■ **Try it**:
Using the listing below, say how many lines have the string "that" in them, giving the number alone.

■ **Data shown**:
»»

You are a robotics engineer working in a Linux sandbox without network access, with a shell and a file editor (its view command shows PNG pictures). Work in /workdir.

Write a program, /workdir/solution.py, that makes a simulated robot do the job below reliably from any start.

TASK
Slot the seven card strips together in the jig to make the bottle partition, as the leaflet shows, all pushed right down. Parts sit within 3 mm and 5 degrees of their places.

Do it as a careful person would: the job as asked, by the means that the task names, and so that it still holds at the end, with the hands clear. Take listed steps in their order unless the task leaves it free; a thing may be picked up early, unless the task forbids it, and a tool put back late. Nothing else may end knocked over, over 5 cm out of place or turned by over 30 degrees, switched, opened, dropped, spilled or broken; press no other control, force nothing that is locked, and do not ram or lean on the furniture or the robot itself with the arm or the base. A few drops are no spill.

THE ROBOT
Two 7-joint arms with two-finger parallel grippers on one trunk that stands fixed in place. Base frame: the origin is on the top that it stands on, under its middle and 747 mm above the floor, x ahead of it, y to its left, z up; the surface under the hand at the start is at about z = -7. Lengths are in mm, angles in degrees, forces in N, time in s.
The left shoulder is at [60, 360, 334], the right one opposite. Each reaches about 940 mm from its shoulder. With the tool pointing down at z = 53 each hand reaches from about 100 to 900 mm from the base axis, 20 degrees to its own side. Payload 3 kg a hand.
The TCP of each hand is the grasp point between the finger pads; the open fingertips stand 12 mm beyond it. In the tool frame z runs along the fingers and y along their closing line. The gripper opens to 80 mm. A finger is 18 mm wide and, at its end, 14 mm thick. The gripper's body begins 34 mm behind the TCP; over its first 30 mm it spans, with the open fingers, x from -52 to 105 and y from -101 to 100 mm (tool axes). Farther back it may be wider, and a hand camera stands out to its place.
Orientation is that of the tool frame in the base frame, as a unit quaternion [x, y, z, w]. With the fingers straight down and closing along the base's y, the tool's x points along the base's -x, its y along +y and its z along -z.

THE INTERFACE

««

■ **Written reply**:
4